Acquiring another corporation usually means that the acquiring company's name will be the name of the newly merged entity. There is one factor that can change that -- one that is stronger than anything else. What is it? It is you, the consumer.
There is nothing that stirs fear in corporate boards of directors more than negative consumer feedback. The way a company is perceived -- through marketing of its product line to community involvement -- will determine whether the company ultimately succeeds or fails. Thus, it is the buying public -- consumers -- who truly determine the direction a company moves. Lost sales = a sinking business.
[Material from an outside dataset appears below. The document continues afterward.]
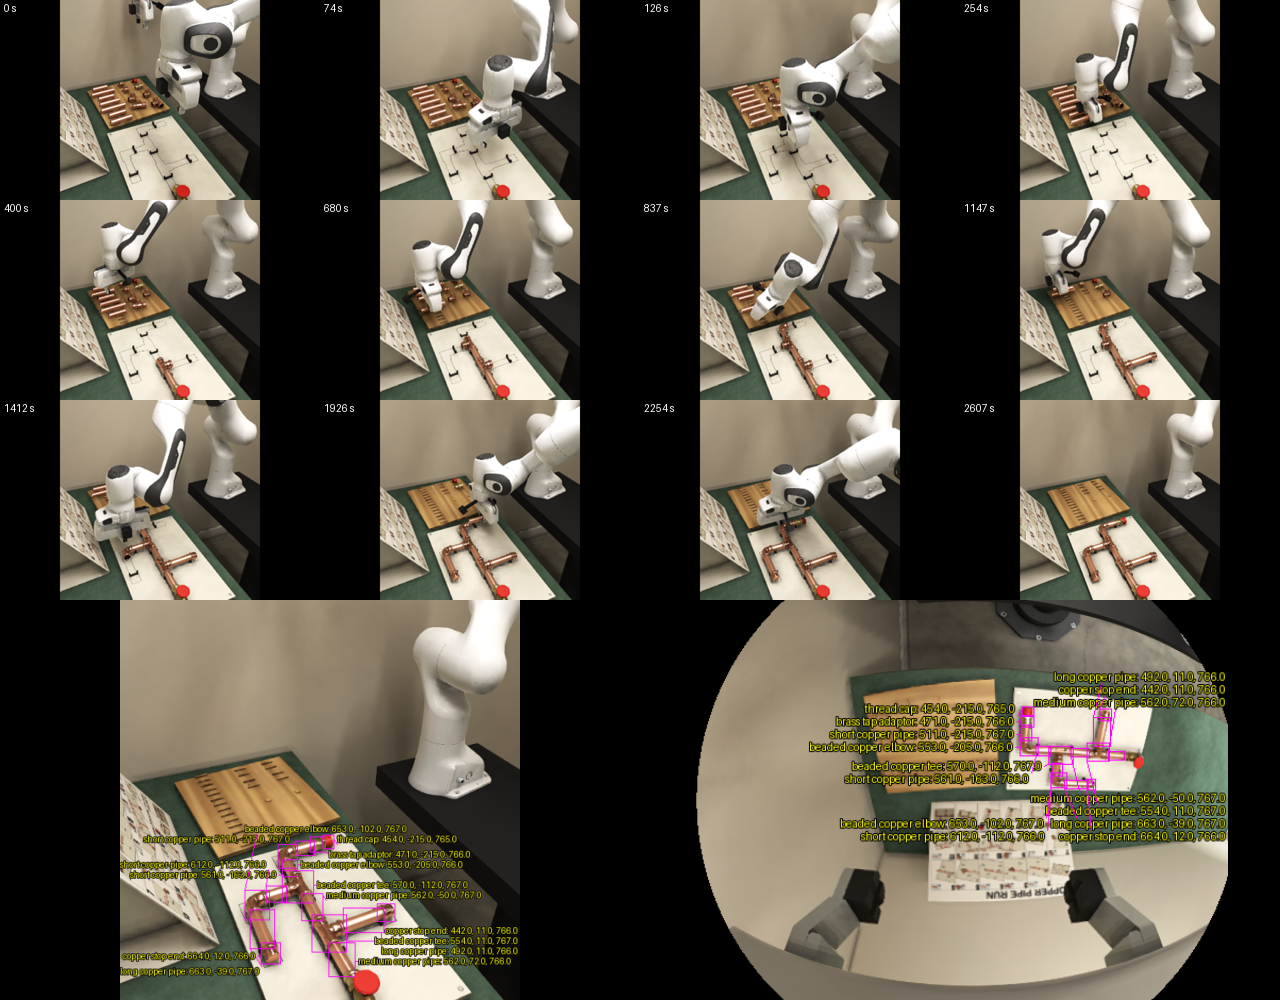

In acquiring another company, usually the larger company does one of two things:
1. It takes the smaller company and absorbs the company within the body of the parent organization. The acquired company retains its name and, for all practical purposes, appears to be a separate company. Consumer confidence in the brand remains static in this case. What is an example of this? Check out the companies/products owned by Beatrice Foods.
2. The acquired company is absorbed in totality; the name, assets, product line are all folded into the acquiring company. Little or nothing of the old company's name remains. An example of this is Cingular Wireless' takeover of AT&T Wireless.
In the second example, consumer confidence can be shaken especially if the Board of Directors missteps and fails to anticipate the public's reaction to the acquisition. A time honored brand, loved by consumers, disappears and consumers react negatively.
What are some good alternatives for Boards to consider? Basically there are two options:
1. Rebrand the name to reflect the joining together of two perceived equals. A case in point is the oil industry where you have ExxonMobil and ChevronTexaco to name two. Obviously, the first name is the premier name, but consumers still see the "loved" second name and are reassured.
2. Rebrand the name to reflect the more popular name even if the acquired company is smaller in size. KMart and Sears got "hitched" and the company was renamed Sears Holding. KMart was the acquiring company but the Sears name has less baggage than the bankrupt KMart name. The combined entity has gone one step further by maintaining separate stores with separate names, at least for now. Consumers who like the venerable Sears name can still be confident that it is "business as usual" for the retailer.
There are variations of the two options that Boards may need to consider. Witness BP's acquistion of Amoco: the name says BP, but the pumps say Amoco. Guess whose gasoline is perceived to be the better of the two?
In summation, the consumer ultimately decides whether your rebranded product will succeed or fail. Not bringing consumer sentiment into the mix early on in the acquisition process is potentially dangerous and can be expensive to remedy later on.